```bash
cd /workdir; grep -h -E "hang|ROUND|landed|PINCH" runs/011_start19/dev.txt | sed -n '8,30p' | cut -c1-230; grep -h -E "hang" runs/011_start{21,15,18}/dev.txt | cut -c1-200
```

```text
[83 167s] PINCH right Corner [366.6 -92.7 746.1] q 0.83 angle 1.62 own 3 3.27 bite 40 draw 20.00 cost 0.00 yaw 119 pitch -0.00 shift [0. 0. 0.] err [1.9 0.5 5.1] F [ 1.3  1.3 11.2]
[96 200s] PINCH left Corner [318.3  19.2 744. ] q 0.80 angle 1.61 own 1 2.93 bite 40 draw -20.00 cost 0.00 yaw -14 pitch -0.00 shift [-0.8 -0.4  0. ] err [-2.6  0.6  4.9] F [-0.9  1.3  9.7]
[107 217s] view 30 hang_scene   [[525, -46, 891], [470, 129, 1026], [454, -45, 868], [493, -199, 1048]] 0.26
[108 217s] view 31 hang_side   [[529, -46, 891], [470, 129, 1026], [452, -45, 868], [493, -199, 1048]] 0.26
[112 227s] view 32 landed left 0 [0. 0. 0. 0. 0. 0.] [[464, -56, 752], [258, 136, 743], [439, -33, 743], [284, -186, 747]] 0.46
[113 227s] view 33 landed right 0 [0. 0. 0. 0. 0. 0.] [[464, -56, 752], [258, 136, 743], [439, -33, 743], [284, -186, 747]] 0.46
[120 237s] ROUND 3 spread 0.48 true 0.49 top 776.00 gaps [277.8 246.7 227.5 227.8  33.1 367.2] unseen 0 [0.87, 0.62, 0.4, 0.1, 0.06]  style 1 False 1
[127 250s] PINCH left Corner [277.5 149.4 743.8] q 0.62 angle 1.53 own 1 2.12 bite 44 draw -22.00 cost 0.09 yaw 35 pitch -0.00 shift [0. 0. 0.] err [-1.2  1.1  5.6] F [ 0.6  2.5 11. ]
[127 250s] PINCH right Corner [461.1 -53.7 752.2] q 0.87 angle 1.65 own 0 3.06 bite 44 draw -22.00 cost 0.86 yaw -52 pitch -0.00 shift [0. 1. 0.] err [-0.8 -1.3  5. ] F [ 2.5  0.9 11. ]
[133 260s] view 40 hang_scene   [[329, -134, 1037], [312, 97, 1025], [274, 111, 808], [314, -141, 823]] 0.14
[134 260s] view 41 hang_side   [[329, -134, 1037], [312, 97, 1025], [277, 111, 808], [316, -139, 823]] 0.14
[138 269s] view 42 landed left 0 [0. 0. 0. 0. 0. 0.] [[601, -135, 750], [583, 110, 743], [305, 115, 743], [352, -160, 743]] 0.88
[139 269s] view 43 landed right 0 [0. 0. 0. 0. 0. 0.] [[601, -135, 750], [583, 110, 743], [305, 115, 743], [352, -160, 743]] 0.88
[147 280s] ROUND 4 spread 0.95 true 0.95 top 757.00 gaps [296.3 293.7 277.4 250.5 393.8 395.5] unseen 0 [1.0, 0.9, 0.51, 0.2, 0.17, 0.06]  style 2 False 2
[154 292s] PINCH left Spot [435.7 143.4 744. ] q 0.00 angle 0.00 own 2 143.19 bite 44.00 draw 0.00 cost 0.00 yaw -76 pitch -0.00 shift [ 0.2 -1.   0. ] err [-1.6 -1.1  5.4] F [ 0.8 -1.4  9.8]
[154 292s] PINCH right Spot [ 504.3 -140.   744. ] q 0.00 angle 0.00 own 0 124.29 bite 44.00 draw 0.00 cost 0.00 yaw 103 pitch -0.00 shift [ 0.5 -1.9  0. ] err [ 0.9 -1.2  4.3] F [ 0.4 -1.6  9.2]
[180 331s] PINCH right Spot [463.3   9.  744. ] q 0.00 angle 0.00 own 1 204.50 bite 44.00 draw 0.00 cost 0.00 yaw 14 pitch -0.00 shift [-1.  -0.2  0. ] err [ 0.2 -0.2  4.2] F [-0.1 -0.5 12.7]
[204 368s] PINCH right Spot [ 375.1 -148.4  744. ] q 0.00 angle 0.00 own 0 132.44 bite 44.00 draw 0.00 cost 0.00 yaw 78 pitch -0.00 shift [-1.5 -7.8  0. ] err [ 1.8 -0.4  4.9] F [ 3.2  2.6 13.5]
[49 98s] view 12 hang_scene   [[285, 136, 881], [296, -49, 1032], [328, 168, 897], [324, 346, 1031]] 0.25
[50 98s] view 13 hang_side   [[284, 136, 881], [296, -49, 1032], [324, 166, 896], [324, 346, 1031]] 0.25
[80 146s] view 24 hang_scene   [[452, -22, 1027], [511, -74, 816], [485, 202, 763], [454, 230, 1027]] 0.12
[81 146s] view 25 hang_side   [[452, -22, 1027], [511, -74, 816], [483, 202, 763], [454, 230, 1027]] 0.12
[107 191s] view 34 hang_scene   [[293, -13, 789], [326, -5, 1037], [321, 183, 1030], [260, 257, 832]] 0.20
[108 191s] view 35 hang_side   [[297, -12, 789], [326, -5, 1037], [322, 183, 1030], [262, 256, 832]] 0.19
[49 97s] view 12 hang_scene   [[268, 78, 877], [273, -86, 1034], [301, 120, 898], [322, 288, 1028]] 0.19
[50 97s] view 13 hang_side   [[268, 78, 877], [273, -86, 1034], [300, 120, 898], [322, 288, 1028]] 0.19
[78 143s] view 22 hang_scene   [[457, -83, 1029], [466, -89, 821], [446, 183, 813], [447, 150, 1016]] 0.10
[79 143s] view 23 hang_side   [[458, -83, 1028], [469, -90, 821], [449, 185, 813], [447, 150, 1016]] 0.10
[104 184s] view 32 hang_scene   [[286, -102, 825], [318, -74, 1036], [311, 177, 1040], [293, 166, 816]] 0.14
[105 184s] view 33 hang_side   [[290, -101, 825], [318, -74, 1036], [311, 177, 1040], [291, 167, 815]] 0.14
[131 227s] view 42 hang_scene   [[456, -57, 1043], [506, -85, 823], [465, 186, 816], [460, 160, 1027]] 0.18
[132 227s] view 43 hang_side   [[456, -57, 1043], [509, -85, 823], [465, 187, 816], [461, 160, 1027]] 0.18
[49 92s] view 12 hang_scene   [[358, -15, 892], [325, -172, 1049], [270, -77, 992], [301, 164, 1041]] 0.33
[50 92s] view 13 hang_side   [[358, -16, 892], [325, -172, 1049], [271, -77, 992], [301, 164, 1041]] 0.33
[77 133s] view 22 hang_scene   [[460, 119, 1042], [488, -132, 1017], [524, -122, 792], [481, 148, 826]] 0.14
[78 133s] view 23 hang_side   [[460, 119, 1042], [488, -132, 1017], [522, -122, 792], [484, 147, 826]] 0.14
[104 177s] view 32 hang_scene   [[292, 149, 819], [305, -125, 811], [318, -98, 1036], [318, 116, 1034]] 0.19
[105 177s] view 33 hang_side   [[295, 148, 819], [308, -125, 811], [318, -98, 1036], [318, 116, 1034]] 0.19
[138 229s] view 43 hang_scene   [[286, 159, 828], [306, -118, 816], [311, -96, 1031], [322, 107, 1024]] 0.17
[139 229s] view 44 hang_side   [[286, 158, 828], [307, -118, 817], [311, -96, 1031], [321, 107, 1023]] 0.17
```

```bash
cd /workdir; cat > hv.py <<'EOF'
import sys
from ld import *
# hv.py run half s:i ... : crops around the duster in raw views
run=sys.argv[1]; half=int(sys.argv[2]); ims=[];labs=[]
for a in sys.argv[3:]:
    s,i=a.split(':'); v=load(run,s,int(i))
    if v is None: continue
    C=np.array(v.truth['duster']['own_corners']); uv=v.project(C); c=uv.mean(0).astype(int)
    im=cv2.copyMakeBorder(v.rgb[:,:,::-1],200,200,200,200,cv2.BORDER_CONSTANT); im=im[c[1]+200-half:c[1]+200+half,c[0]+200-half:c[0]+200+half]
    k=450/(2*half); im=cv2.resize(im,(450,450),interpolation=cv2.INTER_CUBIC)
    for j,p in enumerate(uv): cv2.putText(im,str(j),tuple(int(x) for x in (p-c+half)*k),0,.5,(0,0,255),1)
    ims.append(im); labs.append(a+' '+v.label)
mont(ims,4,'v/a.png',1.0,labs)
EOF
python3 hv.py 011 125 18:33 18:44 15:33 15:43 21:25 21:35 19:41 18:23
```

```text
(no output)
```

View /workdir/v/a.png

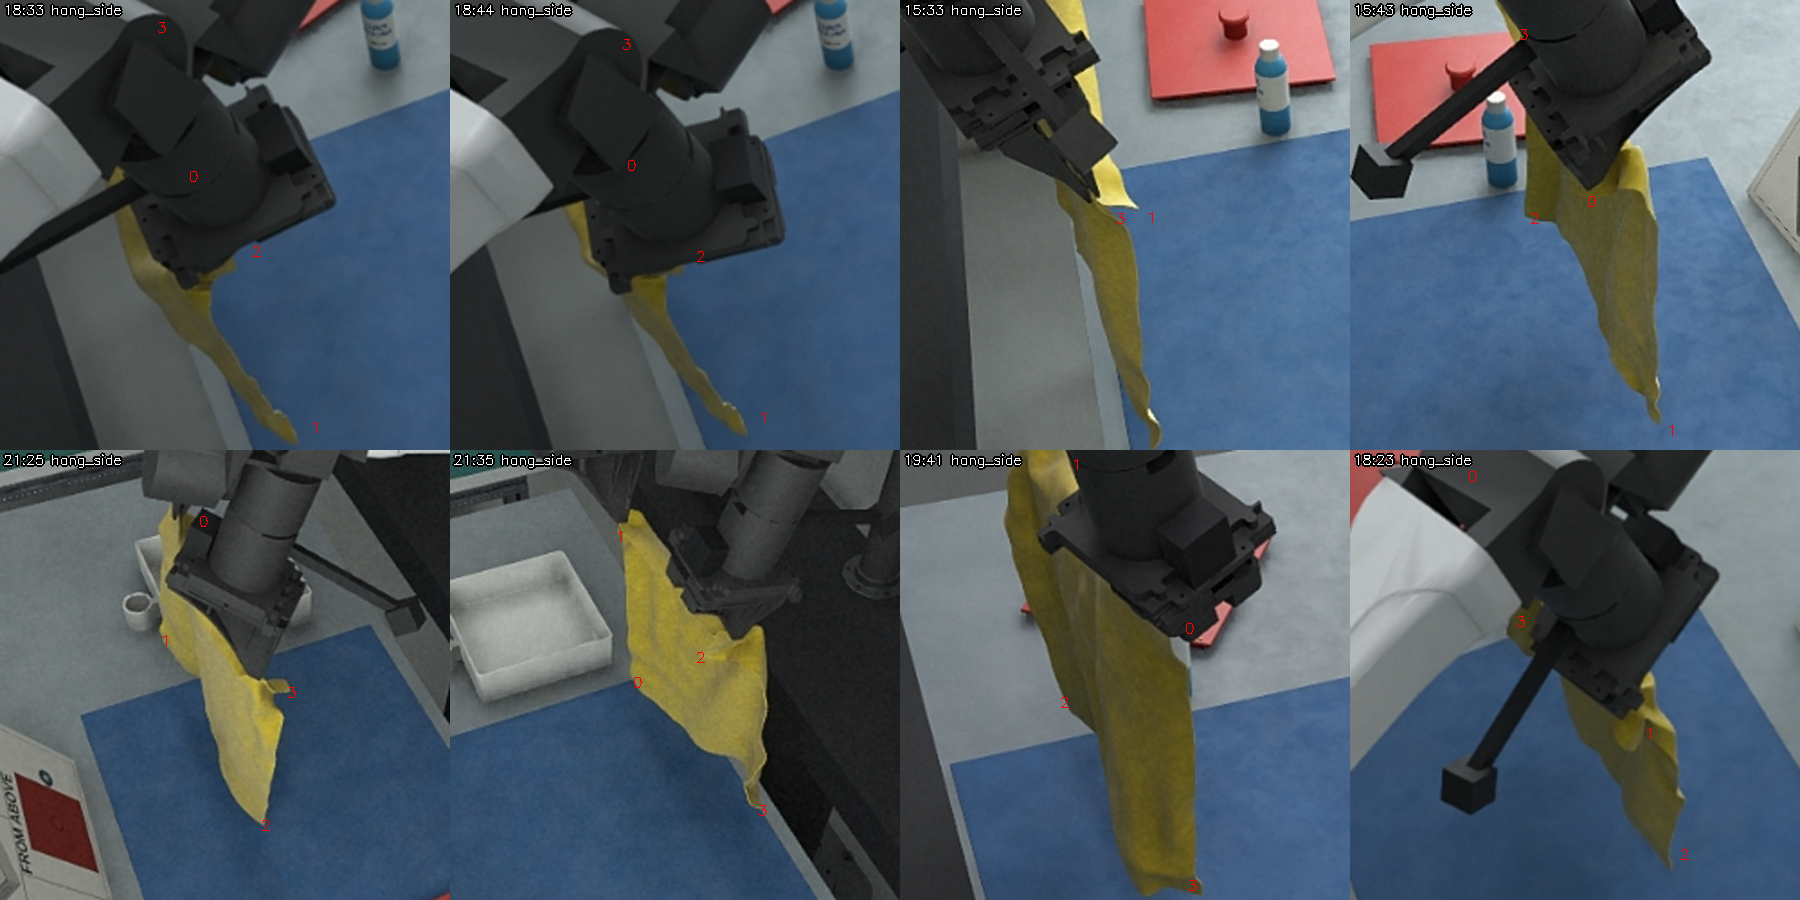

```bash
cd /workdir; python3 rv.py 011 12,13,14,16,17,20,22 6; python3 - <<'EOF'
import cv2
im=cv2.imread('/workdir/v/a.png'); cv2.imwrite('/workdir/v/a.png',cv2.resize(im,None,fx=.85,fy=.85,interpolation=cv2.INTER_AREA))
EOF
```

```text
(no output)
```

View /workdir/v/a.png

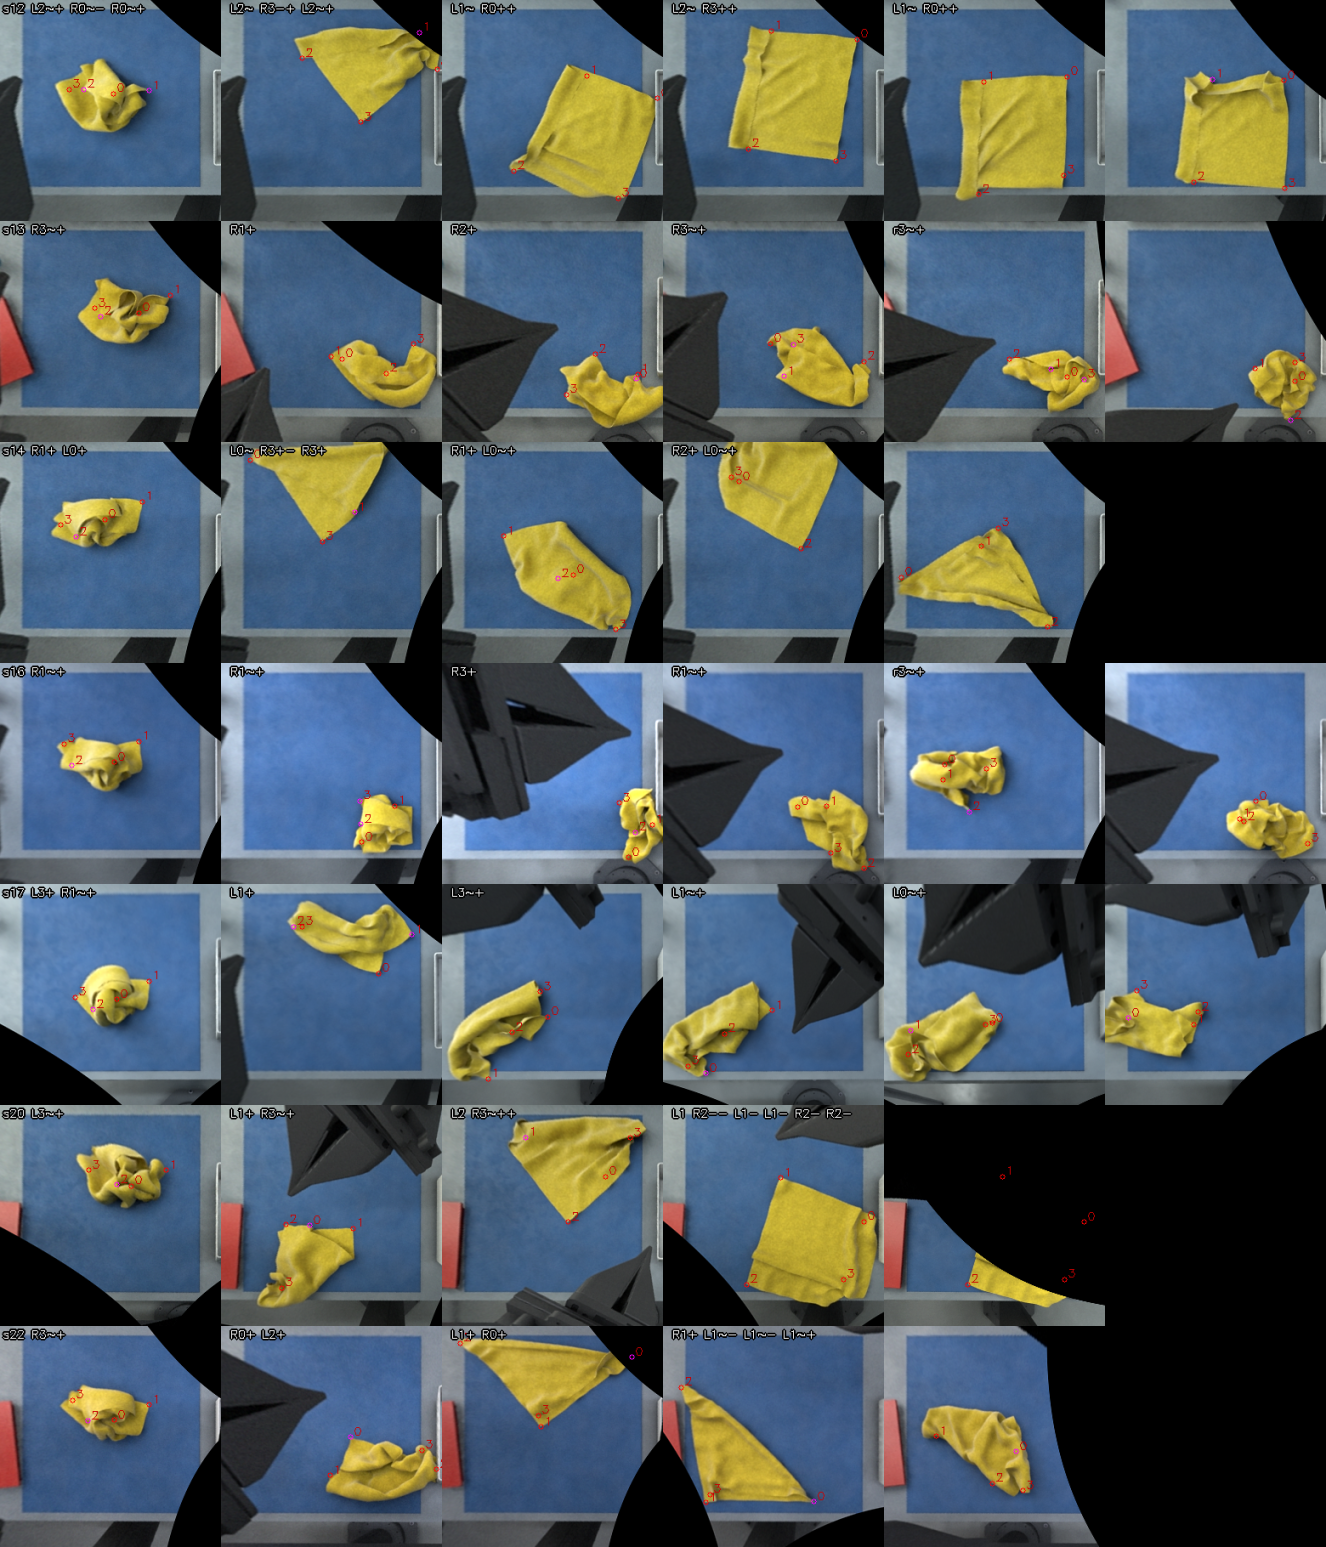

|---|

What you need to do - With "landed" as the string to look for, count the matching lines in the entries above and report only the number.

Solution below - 5